Over at Christianity Today Art Lindsley has a good piece on how C.S. Lewis’s support for true progress led him to oppose Progressivism:
Some of Lewis’s most pointed criticisms of “progress” came when he wrote on economics and politics, even though he did not often comment on these topics. When he was invited by the Observer in the late 1950’s to write an article on whether progress was even possible, he titled his contribution “Willing Slaves of the Welfare State.”

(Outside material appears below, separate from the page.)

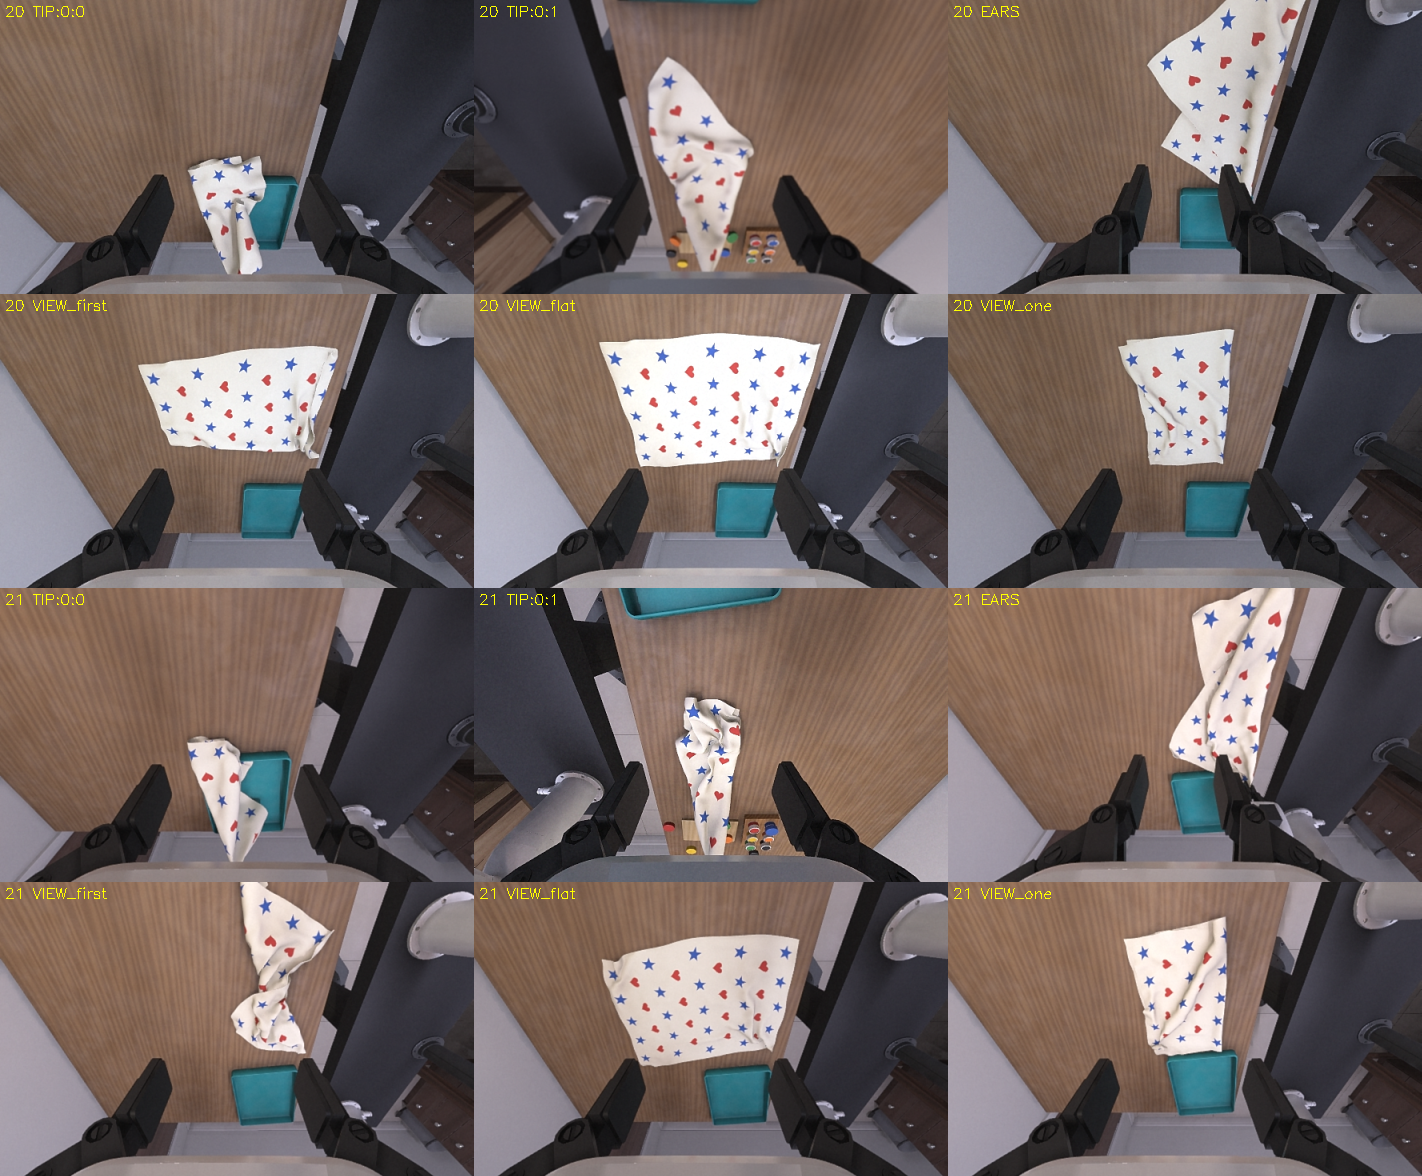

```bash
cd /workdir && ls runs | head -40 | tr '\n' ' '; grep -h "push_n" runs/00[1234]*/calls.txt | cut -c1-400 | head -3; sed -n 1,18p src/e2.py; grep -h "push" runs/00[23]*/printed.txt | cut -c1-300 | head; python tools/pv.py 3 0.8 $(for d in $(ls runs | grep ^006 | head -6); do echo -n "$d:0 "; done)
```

In this essay Lewis makes it clear he is for progress, in the sense of “increasing the goodness and happiness of individual lives.” But he expresses deep concern about the tendencies in the United Kingdom during World Wars I and II to give up liberty for security. He says Britons had grown, “though apparently grudgingly, accustomed to our chains.” He warns that once government encroaches on our freedom, every concession makes it more difficult for us to “retrace our steps.” Perhaps the most striking moment in this essay is the one on the nature of the happiness that he would like to see. Lewis says: “I believe a man is happier, and happy in a richer way, if he has ‘the freeborn mind.’ But I doubt whether he can have this without economic independence, which the new society is abolishing. For independence allows an education not controlled by Government; and in adult life it is the man who needs and asks nothing of Government who can criticize its acts and snap his fingers at its ideology. Read Montaigne; that’s the voice of a man with his legs under his own table, eating the mutton and turnips raised on his own land. Who will talk like that when the State is everyone’s schoolmaster and employer?”